Rose calls the Quarterly “a small but revered poetry magazine [with] a history of publishing poems other magazines won’t....It is at once respected and subversive, a nexus I’m interested in exploring.”

Her duties ranged from reading submissions to updating the website, but in addition to seeing the workings of a small magazine, there was a whole other dimension to the internship.

“Raymond [Hammond], the editor, also gave me reading assignments, and we would discuss Proust, Rilke, etc. as part of the job,” Rose says. “I loved the informality of the work environment at NYQ. After a frenzy of reading submissions, Raymond would call for a break, and we would sit at the kitchen table and talk about the voice of the magazine.”

“One of the perks of the job was free books.”

Rose was equally at home at Archipelago, a not-for-profit press that publishes world literature in translation. (Fun fact: It’s also housed in a renovated can factory in Gowanus, Brooklyn.) “I deeply respect what Archipelago Books does,” Rose says. “So much of the literature available in the United States also comes from the United States, which seems ridiculous when there are so many great writers, dead and contemporary, from around the world whose work we ought to know.”

Lofty visions are supported by attention to logistics; much of Rose’s work included office tasks like fielding submissions and copyediting manuscripts.
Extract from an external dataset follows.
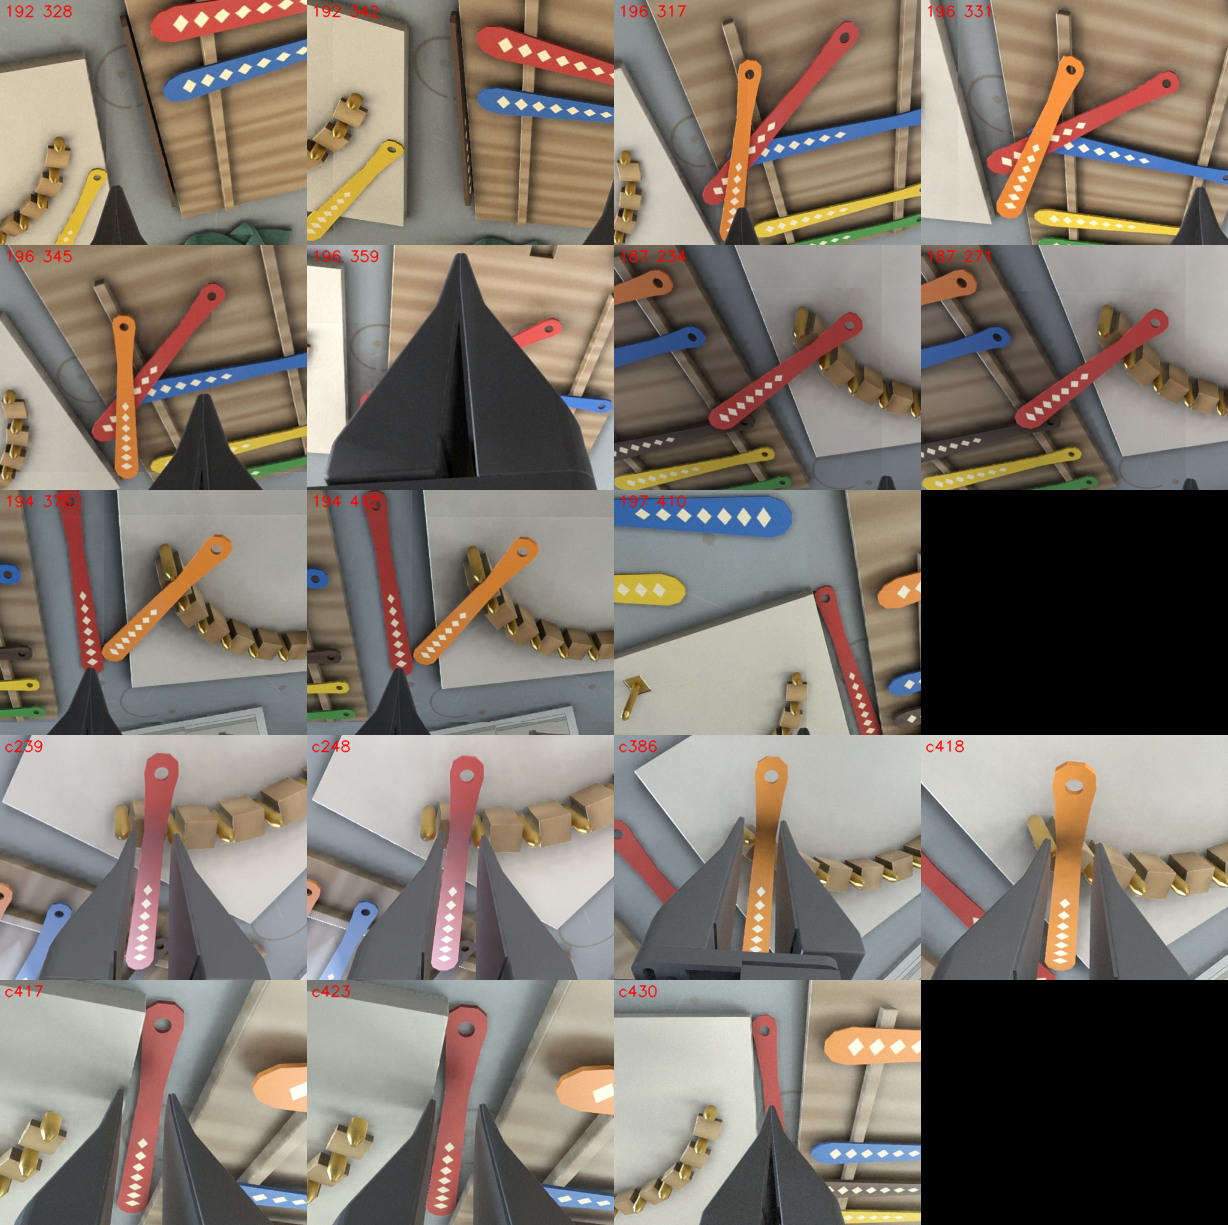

But she also supported Archipelago’s vision of “artistic exchange between cultures” by organizing book tours for its authors—something she had never done before.

“Setting up a book tour is more work than one might imagine,” she says. To arrange the tour for French author Dominique Fabre’s newly translated novel The Waitress Was New, “I had to throw my net pretty wide, contacting as many heads of as many notable French and Creative Writing departments as I could find.” Fortunately, her work was fueled by genuine enthusiasm: “One of the perks of the job was free books,” she says, and because she was able to read Fabre’s novel, “I was excited about it, and really wanted to put together the best tour possible.” Archipelago’s website now features the tour dates that Rose set up.

"They ended up keeping me on as assistant editor—I’ll keep reading submissions and doing website work from Bennington."

Arranging all those details also had some notable side benefits. “I finally conquered, or at least kept at bay, my terror of talking to strangers on the phone,” Rose says. “And if I wanted to book my band now, or work in a PR situation again, I’d know what to do.”

If organizing book tours helped her conquer her fear of the phone, by the end of Field Work Term, she had also conquered her fears of New York. “Everyone associated with the NYQ, and with Archipelago, were so kind to me,” Rose says. “Even though at first I felt pretty out of place [in the city]…the kindness of my employers really helped me get acclimated.”

Which is good news, considering that she’ll be seeing more of them in the future. “At the Quarterly, I learned quite a bit about web and graphic design, but perhaps more importantly, I made great connections. They ended up keeping me on as assistant editor—I’ll keep reading submissions and doing website work from Bennington....it’s a fine opportunity to stay connected to the poetry community.”